Sacha Boey został nowym zawodnikiem Bayernu Monachium. Problem z obsadą prawego obrońcy został w końcu pokonany, ale… Trudno chwalić tego typu transfer. Dlaczego? Jak podaje turecki klub, Bawarczycy zapłacą za Francuza 30 mln euro plus potencjalne 5 mln euro bonusów. Dodatkowo Galatasaray zagwarantował sobie procent od kolejnego transferu 23-latka i połowę zysków z dwóch spotkań towarzyskich, które obiecał zagrać Bayern. Oczywiście, często w takich przypadkach sparing nie jest organizowany (bo kluby nie mają na niego czasu), a w zamian idzie stosowny przelew rekompensaty. Nie zdziwimy się więc, jeśli z wyjściowej oferty 15 mln euro, ostatecznie transfer zamknie się na dwu, a może nawet trzykrotności tej kwoty.
Bawarczycy przez wiele lata zachwycali rozsądną polityką transferową
W okresie pandemicznym klubowe władze pukały się w czoło, słysząc o kosmicznych wydatkach drużyn hiszpańskich i angielskich. Bayern nie musiał płacić dziesiątków milionów euro, by budować potężny skład. Korzystał z klubowej młodzieży, przekonywał zawodników innych drużyn, którym kończył się kontrakt. Monachijski gigant potrafił „wyciągać” gwiazdy Borussii Dortmund i innych ligowych rywali. Te czasy powoli odchodzą w niepamięć…

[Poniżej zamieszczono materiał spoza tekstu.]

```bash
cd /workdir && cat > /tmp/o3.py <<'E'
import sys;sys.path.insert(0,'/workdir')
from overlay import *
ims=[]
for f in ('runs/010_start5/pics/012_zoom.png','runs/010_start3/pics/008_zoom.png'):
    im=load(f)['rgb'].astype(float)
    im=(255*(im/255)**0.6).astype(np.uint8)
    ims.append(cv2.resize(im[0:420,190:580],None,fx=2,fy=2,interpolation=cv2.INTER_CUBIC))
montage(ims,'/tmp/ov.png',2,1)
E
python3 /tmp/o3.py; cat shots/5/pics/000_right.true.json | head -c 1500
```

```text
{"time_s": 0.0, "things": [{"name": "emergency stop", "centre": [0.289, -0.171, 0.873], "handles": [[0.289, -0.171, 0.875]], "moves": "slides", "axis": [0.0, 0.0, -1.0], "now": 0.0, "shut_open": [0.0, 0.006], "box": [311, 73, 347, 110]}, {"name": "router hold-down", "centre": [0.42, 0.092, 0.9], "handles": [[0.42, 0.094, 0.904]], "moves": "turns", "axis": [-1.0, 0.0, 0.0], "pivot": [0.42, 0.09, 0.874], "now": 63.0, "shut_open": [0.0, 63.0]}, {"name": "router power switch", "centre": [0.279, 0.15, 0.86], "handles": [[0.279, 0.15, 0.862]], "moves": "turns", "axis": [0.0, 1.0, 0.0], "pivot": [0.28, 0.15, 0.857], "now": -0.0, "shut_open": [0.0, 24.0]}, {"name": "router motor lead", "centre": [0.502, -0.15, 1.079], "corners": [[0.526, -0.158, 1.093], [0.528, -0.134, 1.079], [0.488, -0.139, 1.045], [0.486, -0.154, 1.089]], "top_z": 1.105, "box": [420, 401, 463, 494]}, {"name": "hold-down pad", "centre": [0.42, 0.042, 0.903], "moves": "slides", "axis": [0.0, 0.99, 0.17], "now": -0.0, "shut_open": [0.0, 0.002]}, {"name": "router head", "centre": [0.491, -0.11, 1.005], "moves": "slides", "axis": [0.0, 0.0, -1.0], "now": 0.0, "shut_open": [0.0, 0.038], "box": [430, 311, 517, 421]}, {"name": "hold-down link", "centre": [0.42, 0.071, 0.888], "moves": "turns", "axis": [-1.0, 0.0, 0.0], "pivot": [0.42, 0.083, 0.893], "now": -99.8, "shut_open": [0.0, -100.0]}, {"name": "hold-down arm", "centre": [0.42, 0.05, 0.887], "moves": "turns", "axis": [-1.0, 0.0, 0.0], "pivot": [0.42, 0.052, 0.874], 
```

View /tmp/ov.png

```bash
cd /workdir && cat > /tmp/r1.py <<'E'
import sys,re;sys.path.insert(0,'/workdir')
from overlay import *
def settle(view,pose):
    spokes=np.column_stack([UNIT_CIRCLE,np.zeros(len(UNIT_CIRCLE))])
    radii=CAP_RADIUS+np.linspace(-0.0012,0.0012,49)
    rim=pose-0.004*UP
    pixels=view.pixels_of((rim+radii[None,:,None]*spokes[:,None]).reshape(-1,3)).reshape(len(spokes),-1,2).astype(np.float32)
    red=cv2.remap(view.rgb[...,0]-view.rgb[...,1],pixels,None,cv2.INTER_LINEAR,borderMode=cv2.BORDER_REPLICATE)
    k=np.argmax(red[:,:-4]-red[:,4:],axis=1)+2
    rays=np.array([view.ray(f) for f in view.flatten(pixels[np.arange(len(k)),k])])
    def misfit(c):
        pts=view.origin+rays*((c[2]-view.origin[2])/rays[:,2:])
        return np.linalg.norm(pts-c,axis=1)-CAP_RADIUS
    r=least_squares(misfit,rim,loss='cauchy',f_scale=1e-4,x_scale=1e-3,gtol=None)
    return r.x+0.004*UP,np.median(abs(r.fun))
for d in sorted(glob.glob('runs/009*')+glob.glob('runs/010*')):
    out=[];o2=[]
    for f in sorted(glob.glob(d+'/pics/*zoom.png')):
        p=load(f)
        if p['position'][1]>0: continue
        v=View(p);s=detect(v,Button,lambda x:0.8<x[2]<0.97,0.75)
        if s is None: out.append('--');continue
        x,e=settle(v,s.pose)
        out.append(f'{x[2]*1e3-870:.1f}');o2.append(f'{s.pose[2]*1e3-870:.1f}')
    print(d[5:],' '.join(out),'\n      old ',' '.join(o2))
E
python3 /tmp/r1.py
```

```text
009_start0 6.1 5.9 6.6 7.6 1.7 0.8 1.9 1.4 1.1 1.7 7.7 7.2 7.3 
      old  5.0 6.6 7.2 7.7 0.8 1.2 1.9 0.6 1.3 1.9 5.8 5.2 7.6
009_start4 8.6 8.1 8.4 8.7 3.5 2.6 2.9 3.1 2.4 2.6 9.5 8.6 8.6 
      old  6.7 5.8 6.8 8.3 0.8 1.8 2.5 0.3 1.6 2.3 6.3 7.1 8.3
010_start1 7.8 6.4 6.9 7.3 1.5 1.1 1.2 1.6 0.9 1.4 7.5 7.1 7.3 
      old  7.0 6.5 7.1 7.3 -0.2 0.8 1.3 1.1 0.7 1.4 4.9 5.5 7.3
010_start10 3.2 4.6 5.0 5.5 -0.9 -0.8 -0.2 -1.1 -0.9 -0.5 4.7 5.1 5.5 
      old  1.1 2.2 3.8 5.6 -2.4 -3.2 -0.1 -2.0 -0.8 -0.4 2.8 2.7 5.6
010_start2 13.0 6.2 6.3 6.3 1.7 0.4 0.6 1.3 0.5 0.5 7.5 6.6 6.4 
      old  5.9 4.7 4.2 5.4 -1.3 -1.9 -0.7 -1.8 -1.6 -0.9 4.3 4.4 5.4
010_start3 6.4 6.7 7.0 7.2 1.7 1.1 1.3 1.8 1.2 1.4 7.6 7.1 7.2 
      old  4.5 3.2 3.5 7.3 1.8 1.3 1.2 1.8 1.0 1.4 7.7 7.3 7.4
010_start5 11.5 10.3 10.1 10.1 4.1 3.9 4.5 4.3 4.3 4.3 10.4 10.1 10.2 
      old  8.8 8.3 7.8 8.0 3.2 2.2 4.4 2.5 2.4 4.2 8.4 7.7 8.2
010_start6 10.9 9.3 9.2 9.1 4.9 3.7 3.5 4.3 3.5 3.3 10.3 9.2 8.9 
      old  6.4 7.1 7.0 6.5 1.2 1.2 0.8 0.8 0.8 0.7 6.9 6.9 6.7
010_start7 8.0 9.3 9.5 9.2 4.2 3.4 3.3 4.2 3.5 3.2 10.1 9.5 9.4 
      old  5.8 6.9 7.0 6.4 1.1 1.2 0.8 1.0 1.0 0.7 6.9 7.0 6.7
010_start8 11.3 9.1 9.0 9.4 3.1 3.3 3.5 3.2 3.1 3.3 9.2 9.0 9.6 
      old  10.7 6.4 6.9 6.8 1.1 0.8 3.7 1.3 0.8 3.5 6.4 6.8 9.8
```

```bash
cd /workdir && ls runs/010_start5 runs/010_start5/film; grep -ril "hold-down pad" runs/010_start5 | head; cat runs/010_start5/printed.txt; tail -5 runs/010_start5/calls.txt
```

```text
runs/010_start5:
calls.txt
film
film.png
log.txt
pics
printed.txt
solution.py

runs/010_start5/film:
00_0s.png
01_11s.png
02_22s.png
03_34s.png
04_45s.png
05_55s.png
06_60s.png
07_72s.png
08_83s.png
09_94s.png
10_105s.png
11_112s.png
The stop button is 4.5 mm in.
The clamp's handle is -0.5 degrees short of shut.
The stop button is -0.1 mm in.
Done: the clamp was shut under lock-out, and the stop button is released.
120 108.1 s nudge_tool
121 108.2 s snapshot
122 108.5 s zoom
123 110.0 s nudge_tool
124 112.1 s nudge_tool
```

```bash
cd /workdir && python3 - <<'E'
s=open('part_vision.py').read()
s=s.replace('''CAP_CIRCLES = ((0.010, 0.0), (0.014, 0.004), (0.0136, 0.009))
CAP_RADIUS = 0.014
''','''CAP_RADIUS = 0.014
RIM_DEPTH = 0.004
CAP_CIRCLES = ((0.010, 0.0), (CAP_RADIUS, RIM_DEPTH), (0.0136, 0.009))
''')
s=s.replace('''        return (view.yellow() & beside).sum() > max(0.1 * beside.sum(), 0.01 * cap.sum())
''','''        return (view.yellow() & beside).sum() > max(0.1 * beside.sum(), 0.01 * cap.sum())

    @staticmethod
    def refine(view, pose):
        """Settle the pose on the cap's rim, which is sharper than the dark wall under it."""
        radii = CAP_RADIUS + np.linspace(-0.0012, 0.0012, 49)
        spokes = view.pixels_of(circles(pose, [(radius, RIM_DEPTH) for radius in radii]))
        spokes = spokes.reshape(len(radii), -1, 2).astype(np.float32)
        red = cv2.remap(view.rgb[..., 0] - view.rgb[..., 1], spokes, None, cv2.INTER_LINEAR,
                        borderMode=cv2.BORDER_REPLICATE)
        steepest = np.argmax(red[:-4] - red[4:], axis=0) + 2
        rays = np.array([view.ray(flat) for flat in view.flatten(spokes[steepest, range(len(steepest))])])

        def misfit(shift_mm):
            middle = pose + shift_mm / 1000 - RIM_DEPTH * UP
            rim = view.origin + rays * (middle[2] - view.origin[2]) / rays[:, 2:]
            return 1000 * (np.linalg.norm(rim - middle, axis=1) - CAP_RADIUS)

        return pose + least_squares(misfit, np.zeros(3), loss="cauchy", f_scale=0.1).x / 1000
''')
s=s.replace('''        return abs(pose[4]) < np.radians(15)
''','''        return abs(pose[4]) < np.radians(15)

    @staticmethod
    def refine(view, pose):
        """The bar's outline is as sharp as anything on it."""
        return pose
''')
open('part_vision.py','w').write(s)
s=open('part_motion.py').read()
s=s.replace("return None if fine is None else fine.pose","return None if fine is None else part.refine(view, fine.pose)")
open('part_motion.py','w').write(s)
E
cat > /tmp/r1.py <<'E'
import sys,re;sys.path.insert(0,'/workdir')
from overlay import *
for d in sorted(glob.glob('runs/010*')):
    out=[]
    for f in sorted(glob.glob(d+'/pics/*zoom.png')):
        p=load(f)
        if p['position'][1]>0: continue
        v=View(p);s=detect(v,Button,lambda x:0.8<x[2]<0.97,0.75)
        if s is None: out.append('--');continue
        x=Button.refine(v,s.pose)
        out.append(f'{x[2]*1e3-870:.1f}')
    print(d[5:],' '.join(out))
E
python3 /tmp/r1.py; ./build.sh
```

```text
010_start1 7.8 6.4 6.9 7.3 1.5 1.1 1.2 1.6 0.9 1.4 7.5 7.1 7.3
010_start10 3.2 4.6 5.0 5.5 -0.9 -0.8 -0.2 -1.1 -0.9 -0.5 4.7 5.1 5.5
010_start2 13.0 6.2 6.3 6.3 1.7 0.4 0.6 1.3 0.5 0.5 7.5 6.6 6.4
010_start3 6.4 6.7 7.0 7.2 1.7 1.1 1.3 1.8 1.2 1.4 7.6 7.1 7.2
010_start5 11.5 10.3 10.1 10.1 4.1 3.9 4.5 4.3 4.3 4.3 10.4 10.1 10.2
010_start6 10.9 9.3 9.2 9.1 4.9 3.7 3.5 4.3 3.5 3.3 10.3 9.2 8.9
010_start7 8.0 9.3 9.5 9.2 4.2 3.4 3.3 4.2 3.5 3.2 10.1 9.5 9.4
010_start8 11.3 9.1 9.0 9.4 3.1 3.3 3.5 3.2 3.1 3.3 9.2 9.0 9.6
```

30 (potencjalnie 35) mln euro za piłkarza wartego 22 mln euro. Mistrzowie negocjacji. Galata rozegrała Bayern jak chciała, gwarantując sobie maksimum jakie mogła ugrać. Sacha Boey od początku będzie miał nad sobą presję związaną z kosztem, jaki klub z Monachium musiał ponieść by sprowadzić go w swoje szeregi. Jasne, mówimy o transferze, który dziś trudno szufladkować jako udany lub nietrafiony. Naszym zdaniem Francuz był solidnym zawodnikiem na skalę ligi tureckiej (bez wątpienia nie tak dobrym jak próbuje się to sprzedać). Przeskok z przeciętnych rozgrywek do jednego z najlepszych zespołów Europy będzie ogromnym wyzwaniem.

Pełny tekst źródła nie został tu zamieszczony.